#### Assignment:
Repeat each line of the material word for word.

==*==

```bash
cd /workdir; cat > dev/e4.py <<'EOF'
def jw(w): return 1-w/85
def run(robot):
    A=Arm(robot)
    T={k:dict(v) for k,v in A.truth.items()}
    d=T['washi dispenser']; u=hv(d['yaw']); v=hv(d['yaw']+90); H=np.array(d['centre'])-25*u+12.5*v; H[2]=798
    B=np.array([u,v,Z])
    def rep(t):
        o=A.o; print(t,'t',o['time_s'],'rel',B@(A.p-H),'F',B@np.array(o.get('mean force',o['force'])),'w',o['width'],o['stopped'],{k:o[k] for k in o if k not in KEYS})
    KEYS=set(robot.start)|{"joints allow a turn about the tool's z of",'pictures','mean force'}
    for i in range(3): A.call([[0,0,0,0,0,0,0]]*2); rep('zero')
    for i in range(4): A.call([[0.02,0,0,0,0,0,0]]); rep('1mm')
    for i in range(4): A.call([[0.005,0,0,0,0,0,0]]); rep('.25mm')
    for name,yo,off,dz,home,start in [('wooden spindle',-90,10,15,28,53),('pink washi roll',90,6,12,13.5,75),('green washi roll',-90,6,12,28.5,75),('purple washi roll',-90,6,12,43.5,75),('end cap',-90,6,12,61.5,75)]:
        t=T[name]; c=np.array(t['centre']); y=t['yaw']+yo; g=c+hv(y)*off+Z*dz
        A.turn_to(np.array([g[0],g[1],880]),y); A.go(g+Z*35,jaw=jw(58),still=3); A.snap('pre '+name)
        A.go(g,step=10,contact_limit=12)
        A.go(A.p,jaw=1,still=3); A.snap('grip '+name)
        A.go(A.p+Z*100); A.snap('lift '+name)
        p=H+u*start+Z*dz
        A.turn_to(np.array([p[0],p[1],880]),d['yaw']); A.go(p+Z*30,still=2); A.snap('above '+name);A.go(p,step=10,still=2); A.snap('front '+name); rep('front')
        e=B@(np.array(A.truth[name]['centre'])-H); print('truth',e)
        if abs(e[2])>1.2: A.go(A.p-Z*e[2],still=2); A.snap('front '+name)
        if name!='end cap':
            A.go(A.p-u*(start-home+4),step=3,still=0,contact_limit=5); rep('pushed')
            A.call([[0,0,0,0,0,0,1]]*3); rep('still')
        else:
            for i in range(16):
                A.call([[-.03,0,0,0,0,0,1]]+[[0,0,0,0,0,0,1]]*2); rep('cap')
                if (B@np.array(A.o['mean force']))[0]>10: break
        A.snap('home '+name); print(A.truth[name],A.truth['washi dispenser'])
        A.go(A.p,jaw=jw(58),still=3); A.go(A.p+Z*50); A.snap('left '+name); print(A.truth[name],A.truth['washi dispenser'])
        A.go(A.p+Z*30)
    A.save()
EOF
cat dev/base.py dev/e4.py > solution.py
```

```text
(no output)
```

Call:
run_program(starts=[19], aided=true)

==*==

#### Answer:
```bash
cd /workdir; cat > dev/e4.py <<'EOF'
def jw(w): return 1-w/85
def run(robot):
    A=Arm(robot)
    T={k:dict(v) for k,v in A.truth.items()}
    d=T['washi dispenser']; u=hv(d['yaw']); v=hv(d['yaw']+90); H=np.array(d['centre'])-25*u+12.5*v; H[2]=798
    B=np.array([u,v,Z])
    def rep(t):
        o=A.o; print(t,'t',o['time_s'],'rel',B@(A.p-H),'F',B@np.array(o.get('mean force',o['force'])),'w',o['width'],o['stopped'],{k:o[k] for k in o if k not in KEYS})
    KEYS=set(robot.start)|{"joints allow a turn about the tool's z of",'pictures','mean force'}
    for i in range(3): A.call([[0,0,0,0,0,0,0]]*2); rep('zero')
    for i in range(4): A.call([[0.02,0,0,0,0,0,0]]); rep('1mm')
    for i in range(4): A.call([[0.005,0,0,0,0,0,0]]); rep('.25mm')
    for name,yo,off,dz,home,start in [('wooden spindle',-90,10,15,28,53),('pink washi roll',90,6,12,13.5,75),('green washi roll',-90,6,12,28.5,75),('purple washi roll',-90,6,12,43.5,75),('end cap',-90,6,12,61.5,75)]:
        t=T[name]; c=np.array(t['centre']); y=t['yaw']+yo; g=c+hv(y)*off+Z*dz
        A.turn_to(np.array([g[0],g[1],880]),y); A.go(g+Z*35,jaw=jw(58),still=3); A.snap('pre '+name)
        A.go(g,step=10,contact_limit=12)
        A.go(A.p,jaw=1,still=3); A.snap('grip '+name)
        A.go(A.p+Z*100); A.snap('lift '+name)
        p=H+u*start+Z*dz
        A.turn_to(np.array([p[0],p[1],880]),d['yaw']); A.go(p+Z*30,still=2); A.snap('above '+name);A.go(p,step=10,still=2); A.snap('front '+name); rep('front')
        e=B@(np.array(A.truth[name]['centre'])-H); print('truth',e)
        if abs(e[2])>1.2: A.go(A.p-Z*e[2],still=2); A.snap('front '+name)
        if name!='end cap':
            A.go(A.p-u*(start-home+4),step=3,still=0,contact_limit=5); rep('pushed')
            A.call([[0,0,0,0,0,0,1]]*3); rep('still')
        else:
            for i in range(16):
                A.call([[-.03,0,0,0,0,0,1]]+[[0,0,0,0,0,0,1]]*2); rep('cap')
                if (B@np.array(A.o['mean force']))[0]>10: break
        A.snap('home '+name); print(A.truth[name],A.truth['washi dispenser'])
        A.go(A.p,jaw=jw(58),still=3); A.go(A.p+Z*50); A.snap('left '+name); print(A.truth[name],A.truth['washi dispenser'])
        A.go(A.p+Z*30)
    A.save()
EOF
cat dev/base.py dev/e4.py > solution.py
```

```text
(no output)
```

Call:
run_program(starts=[19], aided=true)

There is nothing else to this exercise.